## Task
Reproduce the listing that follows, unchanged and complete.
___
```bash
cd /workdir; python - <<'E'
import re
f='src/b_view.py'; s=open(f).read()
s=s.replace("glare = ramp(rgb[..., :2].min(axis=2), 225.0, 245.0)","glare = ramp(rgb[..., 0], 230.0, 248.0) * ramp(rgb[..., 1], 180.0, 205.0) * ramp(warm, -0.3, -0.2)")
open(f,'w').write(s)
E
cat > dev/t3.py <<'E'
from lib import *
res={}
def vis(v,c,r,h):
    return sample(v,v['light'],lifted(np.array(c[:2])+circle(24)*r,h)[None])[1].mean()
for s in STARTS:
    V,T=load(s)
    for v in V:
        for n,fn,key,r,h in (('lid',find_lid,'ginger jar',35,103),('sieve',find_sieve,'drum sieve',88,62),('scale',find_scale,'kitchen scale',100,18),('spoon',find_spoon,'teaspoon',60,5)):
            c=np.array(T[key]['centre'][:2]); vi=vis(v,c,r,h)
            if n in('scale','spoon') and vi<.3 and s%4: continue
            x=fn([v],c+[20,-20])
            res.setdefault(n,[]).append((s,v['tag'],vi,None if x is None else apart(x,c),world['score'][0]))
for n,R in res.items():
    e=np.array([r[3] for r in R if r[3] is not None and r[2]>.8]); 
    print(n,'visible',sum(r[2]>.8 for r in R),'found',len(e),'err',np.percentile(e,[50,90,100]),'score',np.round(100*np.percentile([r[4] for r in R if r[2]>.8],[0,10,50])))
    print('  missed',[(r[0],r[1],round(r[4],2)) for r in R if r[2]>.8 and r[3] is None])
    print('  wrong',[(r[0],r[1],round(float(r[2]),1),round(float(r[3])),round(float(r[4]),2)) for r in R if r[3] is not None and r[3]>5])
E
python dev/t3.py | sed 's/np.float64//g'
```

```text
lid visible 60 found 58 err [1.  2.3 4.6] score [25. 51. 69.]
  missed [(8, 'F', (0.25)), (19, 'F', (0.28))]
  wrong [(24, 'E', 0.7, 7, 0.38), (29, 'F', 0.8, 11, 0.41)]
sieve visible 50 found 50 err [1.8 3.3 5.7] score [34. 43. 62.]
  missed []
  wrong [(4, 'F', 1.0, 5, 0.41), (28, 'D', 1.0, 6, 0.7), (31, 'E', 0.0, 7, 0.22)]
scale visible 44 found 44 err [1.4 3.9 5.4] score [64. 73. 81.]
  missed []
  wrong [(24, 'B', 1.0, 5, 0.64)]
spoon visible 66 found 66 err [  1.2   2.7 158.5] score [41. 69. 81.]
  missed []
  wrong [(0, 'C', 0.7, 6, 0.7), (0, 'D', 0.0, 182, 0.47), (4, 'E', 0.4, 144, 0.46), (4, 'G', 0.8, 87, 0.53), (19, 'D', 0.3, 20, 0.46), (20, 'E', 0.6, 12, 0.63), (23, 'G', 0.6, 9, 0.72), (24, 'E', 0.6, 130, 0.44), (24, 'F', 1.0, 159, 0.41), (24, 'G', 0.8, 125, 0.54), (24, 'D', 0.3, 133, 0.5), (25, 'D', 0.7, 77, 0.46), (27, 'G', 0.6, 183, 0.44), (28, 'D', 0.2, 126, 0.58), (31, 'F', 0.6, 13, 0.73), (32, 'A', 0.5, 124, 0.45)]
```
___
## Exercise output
```bash
cd /workdir; python - <<'E'
import re
f='src/b_view.py'; s=open(f).read()
s=s.replace("glare = ramp(rgb[..., :2].min(axis=2), 225.0, 245.0)","glare = ramp(rgb[..., 0], 230.0, 248.0) * ramp(rgb[..., 1], 180.0, 205.0) * ramp(warm, -0.3, -0.2)")
open(f,'w').write(s)
E
cat > dev/t3.py <<'E'
from lib import *
res={}
def vis(v,c,r,h):
    return sample(v,v['light'],lifted(np.array(c[:2])+circle(24)*r,h)[None])[1].mean()
for s in STARTS:
    V,T=load(s)
    for v in V:
        for n,fn,key,r,h in (('lid',find_lid,'ginger jar',35,103),('sieve',find_sieve,'drum sieve',88,62),('scale',find_scale,'kitchen scale',100,18),('spoon',find_spoon,'teaspoon',60,5)):
            c=np.array(T[key]['centre'][:2]); vi=vis(v,c,r,h)
            if n in('scale','spoon') and vi<.3 and s%4: continue
            x=fn([v],c+[20,-20])
            res.setdefault(n,[]).append((s,v['tag'],vi,None if x is None else apart(x,c),world['score'][0]))
for n,R in res.items():
    e=np.array([r[3] for r in R if r[3] is not None and r[2]>.8]); 
    print(n,'visible',sum(r[2]>.8 for r in R),'found',len(e),'err',np.percentile(e,[50,90,100]),'score',np.round(100*np.percentile([r[4] for r in R if r[2]>.8],[0,10,50])))
    print('  missed',[(r[0],r[1],round(r[4],2)) for r in R if r[2]>.8 and r[3] is None])
    print('  wrong',[(r[0],r[1],round(float(r[2]),1),round(float(r[3])),round(float(r[4]),2)) for r in R if r[3] is not None and r[3]>5])
E
python dev/t3.py | sed 's/np.float64//g'
```

```text
lid visible 60 found 58 err [1.  2.3 4.6] score [25. 51. 69.]
  missed [(8, 'F', (0.25)), (19, 'F', (0.28))]
  wrong [(24, 'E', 0.7, 7, 0.38), (29, 'F', 0.8, 11, 0.41)]
sieve visible 50 found 50 err [1.8 3.3 5.7] score [34. 43. 62.]
  missed []
  wrong [(4, 'F', 1.0, 5, 0.41), (28, 'D', 1.0, 6, 0.7), (31, 'E', 0.0, 7, 0.22)]
scale visible 44 found 44 err [1.4 3.9 5.4] score [64. 73. 81.]
  missed []
  wrong [(24, 'B', 1.0, 5, 0.64)]
spoon visible 66 found 66 err [  1.2   2.7 158.5] score [41. 69. 81.]
  missed []
  wrong [(0, 'C', 0.7, 6, 0.7), (0, 'D', 0.0, 182, 0.47), (4, 'E', 0.4, 144, 0.46), (4, 'G', 0.8, 87, 0.53), (19, 'D', 0.3, 20, 0.46), (20, 'E', 0.6, 12, 0.63), (23, 'G', 0.6, 9, 0.72), (24, 'E', 0.6, 130, 0.44), (24, 'F', 1.0, 159, 0.41), (24, 'G', 0.8, 125, 0.54), (24, 'D', 0.3, 133, 0.5), (25, 'D', 0.7, 77, 0.46), (27, 'G', 0.6, 183, 0.44), (28, 'D', 0.2, 126, 0.58), (31, 'F', 0.6, 13, 0.73), (32, 'A', 0.5, 124, 0.45)]
```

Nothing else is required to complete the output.